Selama nyantri di Ma'had, ia menceritakan sulitnya meluangkan waktu dalam mengerjakan tugas kuliah. Sehingga, ia memilih weekend sebagai waktu terbaiknya.
"Kalo lagi ada ujian itu kadang kurang memanage waktu. kalau hari Sabtu Minggu setelah nggak ada kegiatan langsung mengerjakan tugas kuliah," jelasnya saat diwawancarai secara online oleh kru IDEAPERS.COM, pada Selasa (20/6/23).
Hal yang sama dialami oleh mahasiswa jurusan Akidah dan Filsafat Islam (AFI), Luthfia. Ia mengatakan sempat memiliki keinginan bergabung dalam UKM Ushuluddin Language Community (ULC) lantaran minatnya dalam bidang bahasa asing.
Namun, ia memilih mengurungkan niatnya tersebut. Menurutnya, tak mudah mendapatkan izin absen dalam kegiatan Ma'had, sekalipun untuk berorganisasi atau aktif UKM.
"Tadinya mau ikut ULC, tapi karena jadwal Ma'had padet jadinya cape kalo ikut UKM nanti," ungkap Luthfia saat diwawancarai secara online oleh Kru IDEAPERS.COM, pada Jumat (23/6/23).
"Kalau di Ma'had itu kan misal ada kegiatan organisasi yang nginep atau pulang kuliah sore susah, harus ijin dulu," tambah mahasiswa penerima beasiswa KIP-K ini.
Mahasiswi asal Tanggerang itu mengaku sedikit menyesal atas keputusannya tak bergabung UKM ULC. Namun, ia mengatakan kegiatan Ma'had masih menunjang minatnya untuk belajar bahasa, yaitu Conversation dan Muhaddatsah.
"Nyesel sedikit, cuma di Ma'had kan ada kelas bahasa juga, jadi hampir sama mungkin," katanya.
Selesai dari Ma'had dan batal bergabung ULC, ia menuturkan sudah mempersiapkan secara matang kelanjutan kelas bahasanya.
"Aku juga ikut les bahasa Inggris online kak, di Pare jadi nggak masalah," ucapnya.
Setahun nyantri di Ma'had, menurut Luthfia menjadi waktu yang cukup.
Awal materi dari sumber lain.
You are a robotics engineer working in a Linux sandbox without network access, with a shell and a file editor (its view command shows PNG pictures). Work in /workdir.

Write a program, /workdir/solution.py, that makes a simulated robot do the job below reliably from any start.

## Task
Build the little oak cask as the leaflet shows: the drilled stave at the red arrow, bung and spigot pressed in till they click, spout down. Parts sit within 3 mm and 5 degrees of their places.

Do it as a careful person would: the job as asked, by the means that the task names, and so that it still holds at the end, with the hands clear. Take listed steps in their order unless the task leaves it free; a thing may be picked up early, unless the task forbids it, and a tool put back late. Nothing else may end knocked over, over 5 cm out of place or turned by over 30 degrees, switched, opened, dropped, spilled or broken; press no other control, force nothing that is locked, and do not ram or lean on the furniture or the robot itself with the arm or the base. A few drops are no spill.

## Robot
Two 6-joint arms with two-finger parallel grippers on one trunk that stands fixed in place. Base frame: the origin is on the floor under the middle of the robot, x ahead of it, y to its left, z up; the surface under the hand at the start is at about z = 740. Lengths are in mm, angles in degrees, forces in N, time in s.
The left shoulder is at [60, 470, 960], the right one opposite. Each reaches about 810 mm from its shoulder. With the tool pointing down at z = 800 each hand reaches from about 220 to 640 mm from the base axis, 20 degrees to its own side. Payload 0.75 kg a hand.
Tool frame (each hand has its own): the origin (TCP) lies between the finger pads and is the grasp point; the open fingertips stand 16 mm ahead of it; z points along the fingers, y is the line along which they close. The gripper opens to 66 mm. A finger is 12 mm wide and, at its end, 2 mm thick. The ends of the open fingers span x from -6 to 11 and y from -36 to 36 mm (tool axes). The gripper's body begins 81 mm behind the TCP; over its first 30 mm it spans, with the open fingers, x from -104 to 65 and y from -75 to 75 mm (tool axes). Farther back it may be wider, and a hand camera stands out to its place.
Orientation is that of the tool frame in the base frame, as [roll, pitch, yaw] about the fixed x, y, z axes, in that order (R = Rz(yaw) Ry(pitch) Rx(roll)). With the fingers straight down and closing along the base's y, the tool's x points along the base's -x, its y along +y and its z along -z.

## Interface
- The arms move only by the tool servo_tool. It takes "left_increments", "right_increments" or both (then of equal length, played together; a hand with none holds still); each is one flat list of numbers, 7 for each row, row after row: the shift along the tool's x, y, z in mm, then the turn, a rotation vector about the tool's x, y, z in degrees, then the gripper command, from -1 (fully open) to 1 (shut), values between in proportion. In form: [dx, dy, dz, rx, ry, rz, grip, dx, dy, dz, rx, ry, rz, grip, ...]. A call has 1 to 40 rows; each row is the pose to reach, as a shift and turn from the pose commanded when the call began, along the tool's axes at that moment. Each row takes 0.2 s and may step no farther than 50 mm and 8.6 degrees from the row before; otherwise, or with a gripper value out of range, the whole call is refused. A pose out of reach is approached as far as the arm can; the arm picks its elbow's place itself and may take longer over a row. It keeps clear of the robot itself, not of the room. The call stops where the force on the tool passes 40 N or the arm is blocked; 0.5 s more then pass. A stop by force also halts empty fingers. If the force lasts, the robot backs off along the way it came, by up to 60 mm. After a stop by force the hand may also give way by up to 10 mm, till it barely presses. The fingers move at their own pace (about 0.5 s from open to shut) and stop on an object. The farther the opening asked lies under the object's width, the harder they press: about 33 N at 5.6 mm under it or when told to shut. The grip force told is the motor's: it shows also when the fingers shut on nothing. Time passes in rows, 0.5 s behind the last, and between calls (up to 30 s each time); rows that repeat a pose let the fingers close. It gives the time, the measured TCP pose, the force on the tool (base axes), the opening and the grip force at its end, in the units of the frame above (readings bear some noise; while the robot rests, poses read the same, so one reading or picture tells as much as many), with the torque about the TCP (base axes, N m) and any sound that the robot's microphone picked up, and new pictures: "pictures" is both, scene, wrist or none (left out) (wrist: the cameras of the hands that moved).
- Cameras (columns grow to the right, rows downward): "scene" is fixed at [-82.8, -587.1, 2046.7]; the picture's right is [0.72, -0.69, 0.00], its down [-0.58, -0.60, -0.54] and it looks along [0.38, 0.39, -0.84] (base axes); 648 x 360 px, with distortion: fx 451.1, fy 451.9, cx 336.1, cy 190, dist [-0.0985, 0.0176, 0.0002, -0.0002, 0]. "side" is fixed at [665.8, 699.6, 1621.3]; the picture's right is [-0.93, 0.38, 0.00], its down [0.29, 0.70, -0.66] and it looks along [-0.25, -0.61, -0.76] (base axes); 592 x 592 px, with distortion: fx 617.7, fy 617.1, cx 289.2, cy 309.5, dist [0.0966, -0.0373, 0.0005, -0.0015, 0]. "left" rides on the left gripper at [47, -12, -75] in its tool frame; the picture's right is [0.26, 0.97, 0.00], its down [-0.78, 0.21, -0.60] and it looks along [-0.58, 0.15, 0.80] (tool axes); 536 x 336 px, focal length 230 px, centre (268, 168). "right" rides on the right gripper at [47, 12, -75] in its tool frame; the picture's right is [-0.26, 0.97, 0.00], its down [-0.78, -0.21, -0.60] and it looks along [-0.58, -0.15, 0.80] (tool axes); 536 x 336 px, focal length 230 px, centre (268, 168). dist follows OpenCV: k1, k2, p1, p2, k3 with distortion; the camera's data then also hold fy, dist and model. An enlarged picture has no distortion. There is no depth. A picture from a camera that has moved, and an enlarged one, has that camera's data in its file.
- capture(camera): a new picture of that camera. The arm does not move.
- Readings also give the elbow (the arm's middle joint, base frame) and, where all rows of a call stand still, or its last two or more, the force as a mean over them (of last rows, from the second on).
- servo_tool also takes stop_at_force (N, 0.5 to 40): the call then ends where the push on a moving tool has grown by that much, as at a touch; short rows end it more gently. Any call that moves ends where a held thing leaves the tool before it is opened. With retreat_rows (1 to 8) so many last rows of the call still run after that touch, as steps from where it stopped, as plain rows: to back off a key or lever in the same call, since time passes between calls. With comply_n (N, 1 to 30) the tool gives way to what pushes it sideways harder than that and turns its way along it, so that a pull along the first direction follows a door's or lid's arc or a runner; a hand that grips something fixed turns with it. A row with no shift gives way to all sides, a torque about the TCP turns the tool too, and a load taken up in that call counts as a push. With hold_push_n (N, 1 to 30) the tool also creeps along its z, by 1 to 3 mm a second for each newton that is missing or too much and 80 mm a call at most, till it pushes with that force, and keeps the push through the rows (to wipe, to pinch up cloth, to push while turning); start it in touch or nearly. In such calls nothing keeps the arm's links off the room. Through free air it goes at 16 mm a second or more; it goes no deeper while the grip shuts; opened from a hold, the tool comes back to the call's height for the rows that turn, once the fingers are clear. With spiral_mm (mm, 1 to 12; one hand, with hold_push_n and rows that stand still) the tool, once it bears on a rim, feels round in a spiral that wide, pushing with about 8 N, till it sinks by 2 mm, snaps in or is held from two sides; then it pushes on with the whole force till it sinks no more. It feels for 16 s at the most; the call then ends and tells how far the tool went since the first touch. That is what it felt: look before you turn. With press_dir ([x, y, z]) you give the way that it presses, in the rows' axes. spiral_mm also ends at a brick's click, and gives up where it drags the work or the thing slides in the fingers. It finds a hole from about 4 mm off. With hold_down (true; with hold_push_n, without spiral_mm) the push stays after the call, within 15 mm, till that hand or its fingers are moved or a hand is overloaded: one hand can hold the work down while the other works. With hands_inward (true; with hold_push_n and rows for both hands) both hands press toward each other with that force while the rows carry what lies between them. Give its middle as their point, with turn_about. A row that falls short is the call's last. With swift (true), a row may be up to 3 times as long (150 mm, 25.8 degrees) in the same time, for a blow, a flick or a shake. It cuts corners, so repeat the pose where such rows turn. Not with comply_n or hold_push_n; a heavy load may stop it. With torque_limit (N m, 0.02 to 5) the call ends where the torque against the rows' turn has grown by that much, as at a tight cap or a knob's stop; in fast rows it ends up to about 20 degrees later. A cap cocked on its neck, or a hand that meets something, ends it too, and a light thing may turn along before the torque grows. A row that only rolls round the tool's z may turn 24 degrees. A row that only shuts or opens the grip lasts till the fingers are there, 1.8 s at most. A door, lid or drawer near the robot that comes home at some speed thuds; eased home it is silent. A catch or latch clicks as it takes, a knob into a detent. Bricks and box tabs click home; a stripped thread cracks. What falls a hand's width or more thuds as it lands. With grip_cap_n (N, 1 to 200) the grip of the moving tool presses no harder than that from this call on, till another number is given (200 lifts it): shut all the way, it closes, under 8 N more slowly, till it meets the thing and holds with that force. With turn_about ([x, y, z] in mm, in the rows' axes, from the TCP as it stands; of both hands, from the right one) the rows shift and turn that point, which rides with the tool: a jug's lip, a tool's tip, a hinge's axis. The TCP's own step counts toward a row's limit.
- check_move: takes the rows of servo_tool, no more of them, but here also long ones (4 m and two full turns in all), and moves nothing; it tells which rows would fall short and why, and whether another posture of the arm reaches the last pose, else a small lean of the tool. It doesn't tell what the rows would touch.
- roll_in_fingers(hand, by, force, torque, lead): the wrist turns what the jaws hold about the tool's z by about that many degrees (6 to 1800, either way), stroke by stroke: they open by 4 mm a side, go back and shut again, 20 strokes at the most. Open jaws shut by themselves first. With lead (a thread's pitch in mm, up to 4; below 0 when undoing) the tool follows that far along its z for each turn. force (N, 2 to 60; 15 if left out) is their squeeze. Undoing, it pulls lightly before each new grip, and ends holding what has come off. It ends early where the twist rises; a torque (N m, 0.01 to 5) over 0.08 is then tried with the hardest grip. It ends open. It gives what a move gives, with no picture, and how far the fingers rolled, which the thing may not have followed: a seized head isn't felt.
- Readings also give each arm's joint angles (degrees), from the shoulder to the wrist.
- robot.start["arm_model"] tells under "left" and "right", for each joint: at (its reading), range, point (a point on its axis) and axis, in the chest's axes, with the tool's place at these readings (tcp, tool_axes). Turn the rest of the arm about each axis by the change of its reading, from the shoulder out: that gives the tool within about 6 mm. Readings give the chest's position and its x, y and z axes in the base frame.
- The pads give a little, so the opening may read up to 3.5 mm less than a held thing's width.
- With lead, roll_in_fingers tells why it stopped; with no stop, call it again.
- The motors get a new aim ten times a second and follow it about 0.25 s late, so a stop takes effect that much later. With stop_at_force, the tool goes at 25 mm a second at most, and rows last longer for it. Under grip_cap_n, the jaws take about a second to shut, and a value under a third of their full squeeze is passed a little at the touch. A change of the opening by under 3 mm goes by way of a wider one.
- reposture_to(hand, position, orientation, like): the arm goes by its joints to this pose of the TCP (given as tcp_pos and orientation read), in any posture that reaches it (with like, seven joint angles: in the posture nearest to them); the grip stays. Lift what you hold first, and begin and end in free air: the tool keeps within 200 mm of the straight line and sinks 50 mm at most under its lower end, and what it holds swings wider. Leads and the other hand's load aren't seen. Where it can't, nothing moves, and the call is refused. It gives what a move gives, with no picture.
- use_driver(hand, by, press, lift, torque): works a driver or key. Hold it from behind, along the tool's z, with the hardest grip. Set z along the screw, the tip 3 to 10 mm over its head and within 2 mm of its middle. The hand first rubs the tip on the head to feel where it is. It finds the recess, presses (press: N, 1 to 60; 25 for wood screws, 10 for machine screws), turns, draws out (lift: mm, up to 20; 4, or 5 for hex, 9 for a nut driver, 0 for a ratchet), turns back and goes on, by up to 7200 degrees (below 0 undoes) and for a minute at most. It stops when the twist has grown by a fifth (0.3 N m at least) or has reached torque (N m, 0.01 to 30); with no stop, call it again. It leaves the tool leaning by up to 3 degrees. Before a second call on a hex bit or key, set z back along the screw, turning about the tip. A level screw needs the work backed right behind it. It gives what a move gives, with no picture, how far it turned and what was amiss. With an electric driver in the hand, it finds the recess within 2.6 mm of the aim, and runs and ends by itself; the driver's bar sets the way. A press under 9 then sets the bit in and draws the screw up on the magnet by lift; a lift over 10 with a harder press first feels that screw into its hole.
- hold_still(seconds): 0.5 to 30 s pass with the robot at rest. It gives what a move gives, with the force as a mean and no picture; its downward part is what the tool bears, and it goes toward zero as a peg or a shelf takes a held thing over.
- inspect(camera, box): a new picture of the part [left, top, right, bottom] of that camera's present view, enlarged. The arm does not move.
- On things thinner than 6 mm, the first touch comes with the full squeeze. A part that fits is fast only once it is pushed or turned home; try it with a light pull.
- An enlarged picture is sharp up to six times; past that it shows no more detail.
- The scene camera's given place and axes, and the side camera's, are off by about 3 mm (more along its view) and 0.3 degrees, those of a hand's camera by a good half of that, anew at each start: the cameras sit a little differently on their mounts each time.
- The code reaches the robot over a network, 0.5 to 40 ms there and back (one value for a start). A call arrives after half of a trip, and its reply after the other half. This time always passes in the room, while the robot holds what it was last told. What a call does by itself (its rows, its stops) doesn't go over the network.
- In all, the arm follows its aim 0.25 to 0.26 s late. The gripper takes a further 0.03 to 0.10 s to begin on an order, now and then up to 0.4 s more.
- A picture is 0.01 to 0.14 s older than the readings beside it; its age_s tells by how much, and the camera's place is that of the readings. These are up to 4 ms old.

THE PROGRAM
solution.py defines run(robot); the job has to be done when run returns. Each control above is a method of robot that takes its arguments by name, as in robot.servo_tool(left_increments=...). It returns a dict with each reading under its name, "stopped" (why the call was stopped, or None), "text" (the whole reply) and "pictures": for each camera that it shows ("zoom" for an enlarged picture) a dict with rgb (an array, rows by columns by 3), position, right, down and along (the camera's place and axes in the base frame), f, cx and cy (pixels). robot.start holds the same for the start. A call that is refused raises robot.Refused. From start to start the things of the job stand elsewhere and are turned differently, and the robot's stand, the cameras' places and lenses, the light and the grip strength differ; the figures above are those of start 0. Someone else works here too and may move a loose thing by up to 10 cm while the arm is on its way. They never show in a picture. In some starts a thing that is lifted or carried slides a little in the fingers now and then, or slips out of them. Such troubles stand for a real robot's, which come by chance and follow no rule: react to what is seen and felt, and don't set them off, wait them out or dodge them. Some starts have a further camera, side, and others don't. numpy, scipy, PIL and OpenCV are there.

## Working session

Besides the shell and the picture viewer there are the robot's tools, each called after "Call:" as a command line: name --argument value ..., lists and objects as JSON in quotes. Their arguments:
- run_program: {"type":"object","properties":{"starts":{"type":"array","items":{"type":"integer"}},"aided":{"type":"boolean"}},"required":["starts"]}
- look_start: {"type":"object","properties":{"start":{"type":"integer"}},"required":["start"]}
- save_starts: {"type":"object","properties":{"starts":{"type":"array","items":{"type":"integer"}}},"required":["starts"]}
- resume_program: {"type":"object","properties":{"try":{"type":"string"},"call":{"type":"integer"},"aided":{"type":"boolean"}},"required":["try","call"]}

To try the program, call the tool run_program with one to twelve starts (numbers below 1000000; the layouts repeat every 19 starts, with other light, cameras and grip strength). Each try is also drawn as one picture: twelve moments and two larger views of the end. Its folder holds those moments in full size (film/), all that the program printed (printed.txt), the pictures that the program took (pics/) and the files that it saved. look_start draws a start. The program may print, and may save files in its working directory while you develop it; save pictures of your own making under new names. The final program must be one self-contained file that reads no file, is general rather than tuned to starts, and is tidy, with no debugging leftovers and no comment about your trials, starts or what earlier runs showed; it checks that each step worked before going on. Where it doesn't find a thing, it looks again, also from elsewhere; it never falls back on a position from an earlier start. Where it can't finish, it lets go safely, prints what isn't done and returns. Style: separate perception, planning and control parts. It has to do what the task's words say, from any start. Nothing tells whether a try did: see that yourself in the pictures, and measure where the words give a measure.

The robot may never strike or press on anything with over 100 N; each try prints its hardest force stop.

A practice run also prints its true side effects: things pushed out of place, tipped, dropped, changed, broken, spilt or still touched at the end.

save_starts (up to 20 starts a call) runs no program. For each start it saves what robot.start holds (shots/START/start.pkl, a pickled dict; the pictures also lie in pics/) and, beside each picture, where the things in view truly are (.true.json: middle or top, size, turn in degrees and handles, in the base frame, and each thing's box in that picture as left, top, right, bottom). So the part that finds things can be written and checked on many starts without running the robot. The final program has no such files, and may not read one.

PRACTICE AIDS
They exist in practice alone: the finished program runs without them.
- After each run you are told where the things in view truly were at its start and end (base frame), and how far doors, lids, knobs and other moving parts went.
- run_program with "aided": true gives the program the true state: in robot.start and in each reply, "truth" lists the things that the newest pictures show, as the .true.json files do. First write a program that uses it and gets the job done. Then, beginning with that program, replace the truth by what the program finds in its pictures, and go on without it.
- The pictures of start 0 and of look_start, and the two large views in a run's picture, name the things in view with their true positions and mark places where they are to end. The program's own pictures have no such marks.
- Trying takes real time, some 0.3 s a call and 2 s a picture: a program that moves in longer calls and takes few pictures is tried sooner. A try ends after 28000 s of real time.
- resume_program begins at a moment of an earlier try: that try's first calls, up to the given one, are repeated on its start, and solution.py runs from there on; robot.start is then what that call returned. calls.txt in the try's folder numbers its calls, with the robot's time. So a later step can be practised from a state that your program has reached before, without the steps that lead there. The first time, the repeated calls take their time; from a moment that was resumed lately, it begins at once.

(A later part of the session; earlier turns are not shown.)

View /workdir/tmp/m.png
Sehingga, lanjutnya, selepas tinggal di Ma'had ia memutuskan untuk menyewa kos di sekitar daerah kampus (Ngaliyan).
"Kurang efektif aja kalau mau lanjut di sini (Ma'had) lagi, terus tugas-tugas juga banyak yang numpuk. Soalnya kalau ada kegiatan di Ma'had itu nggak boleh izin ngerjain tugas," jelasnya.[Rep. Ayu/Red. Riska].